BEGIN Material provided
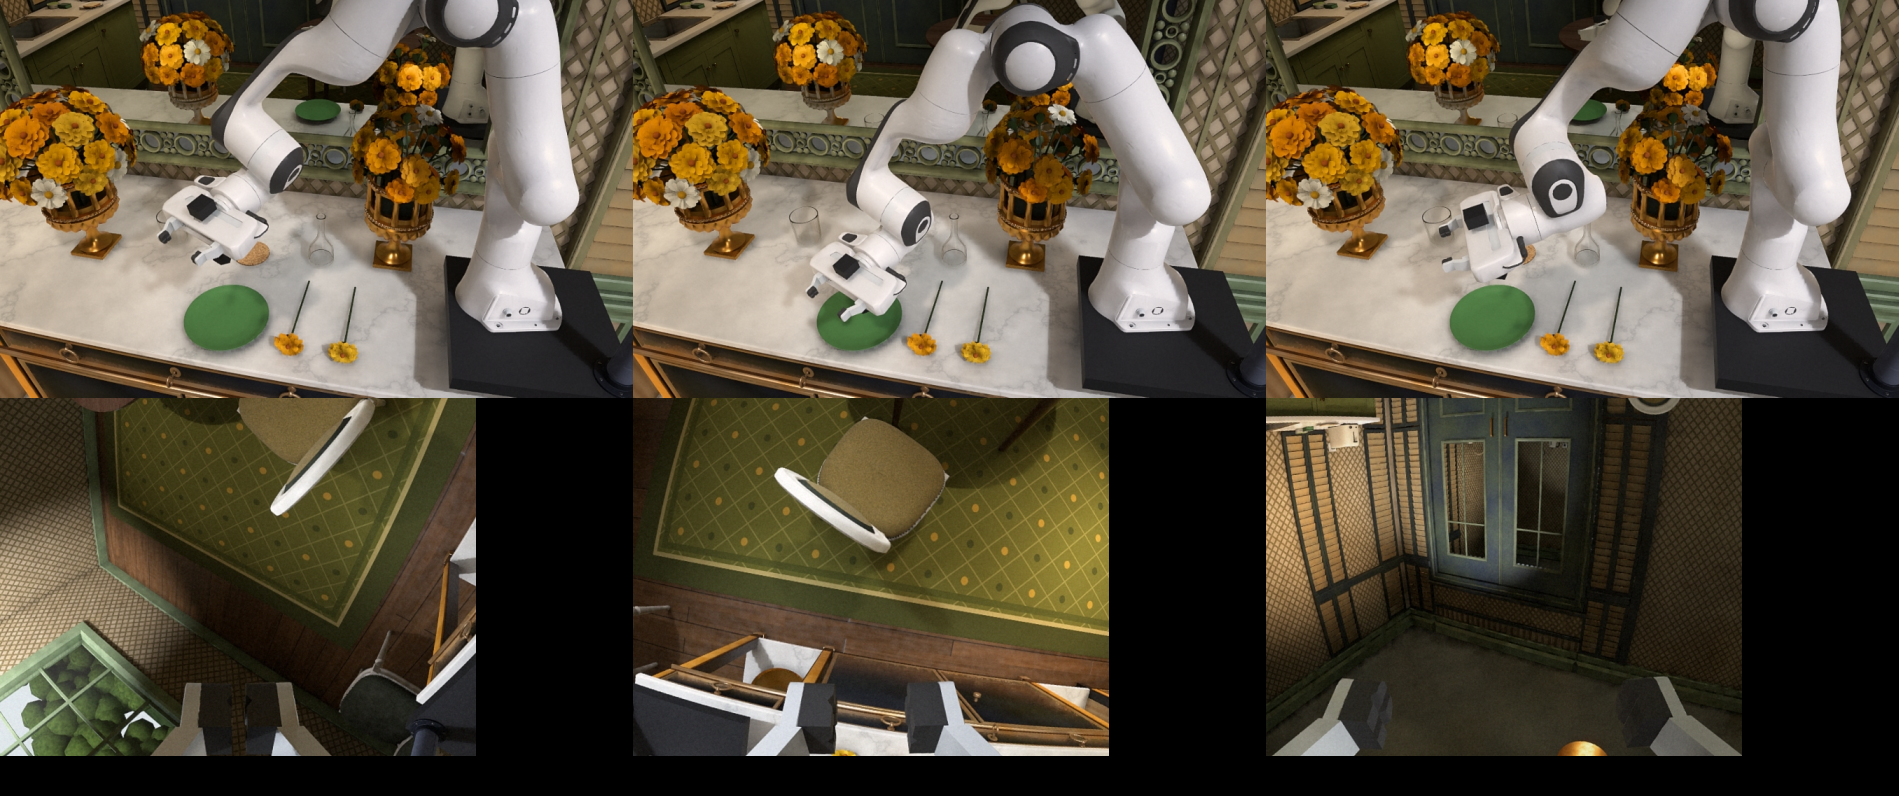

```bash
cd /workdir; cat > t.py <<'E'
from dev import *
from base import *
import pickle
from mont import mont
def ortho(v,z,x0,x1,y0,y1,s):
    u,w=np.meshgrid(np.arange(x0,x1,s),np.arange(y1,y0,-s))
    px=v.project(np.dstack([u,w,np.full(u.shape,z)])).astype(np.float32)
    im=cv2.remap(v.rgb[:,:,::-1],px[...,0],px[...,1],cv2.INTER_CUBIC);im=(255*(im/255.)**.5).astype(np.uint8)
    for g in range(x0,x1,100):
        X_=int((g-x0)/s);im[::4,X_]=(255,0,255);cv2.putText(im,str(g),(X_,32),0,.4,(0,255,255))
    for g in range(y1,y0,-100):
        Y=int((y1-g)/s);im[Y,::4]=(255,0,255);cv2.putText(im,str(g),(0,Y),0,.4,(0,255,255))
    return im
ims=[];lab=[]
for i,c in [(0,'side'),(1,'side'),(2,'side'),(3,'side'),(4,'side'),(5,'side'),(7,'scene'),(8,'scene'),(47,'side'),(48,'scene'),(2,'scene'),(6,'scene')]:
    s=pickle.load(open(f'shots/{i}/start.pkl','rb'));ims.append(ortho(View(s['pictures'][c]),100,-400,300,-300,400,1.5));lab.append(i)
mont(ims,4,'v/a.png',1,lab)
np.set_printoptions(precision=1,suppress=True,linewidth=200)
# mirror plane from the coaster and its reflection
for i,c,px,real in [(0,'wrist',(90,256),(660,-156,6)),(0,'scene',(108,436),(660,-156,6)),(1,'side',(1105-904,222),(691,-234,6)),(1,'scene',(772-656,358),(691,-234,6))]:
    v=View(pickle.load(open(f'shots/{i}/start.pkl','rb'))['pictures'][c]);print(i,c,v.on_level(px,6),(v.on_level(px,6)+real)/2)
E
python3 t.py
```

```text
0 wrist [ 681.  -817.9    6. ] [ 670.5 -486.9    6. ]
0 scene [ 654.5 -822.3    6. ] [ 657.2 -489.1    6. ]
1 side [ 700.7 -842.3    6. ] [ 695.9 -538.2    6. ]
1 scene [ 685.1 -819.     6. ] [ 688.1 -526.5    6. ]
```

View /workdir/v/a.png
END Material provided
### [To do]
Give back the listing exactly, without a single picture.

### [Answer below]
```bash
cd /workdir; cat > t.py <<'E'
from dev import *
from base import *
import pickle
from mont import mont
def ortho(v,z,x0,x1,y0,y1,s):
    u,w=np.meshgrid(np.arange(x0,x1,s),np.arange(y1,y0,-s))
    px=v.project(np.dstack([u,w,np.full(u.shape,z)])).astype(np.float32)
    im=cv2.remap(v.rgb[:,:,::-1],px[...,0],px[...,1],cv2.INTER_CUBIC);im=(255*(im/255.)**.5).astype(np.uint8)
    for g in range(x0,x1,100):
        X_=int((g-x0)/s);im[::4,X_]=(255,0,255);cv2.putText(im,str(g),(X_,32),0,.4,(0,255,255))
    for g in range(y1,y0,-100):
        Y=int((y1-g)/s);im[Y,::4]=(255,0,255);cv2.putText(im,str(g),(0,Y),0,.4,(0,255,255))
    return im
ims=[];lab=[]
for i,c in [(0,'side'),(1,'side'),(2,'side'),(3,'side'),(4,'side'),(5,'side'),(7,'scene'),(8,'scene'),(47,'side'),(48,'scene'),(2,'scene'),(6,'scene')]:
    s=pickle.load(open(f'shots/{i}/start.pkl','rb'));ims.append(ortho(View(s['pictures'][c]),100,-400,300,-300,400,1.5));lab.append(i)
mont(ims,4,'v/a.png',1,lab)
np.set_printoptions(precision=1,suppress=True,linewidth=200)
# mirror plane from the coaster and its reflection
for i,c,px,real in [(0,'wrist',(90,256),(660,-156,6)),(0,'scene',(108,436),(660,-156,6)),(1,'side',(1105-904,222),(691,-234,6)),(1,'scene',(772-656,358),(691,-234,6))]:
    v=View(pickle.load(open(f'shots/{i}/start.pkl','rb'))['pictures'][c]);print(i,c,v.on_level(px,6),(v.on_level(px,6)+real)/2)
E
python3 t.py
```

```text
0 wrist [ 681.  -817.9    6. ] [ 670.5 -486.9    6. ]
0 scene [ 654.5 -822.3    6. ] [ 657.2 -489.1    6. ]
1 side [ 700.7 -842.3    6. ] [ 695.9 -538.2    6. ]
1 scene [ 685.1 -819.     6. ] [ 688.1 -526.5    6. ]
```

View /workdir/v/a.png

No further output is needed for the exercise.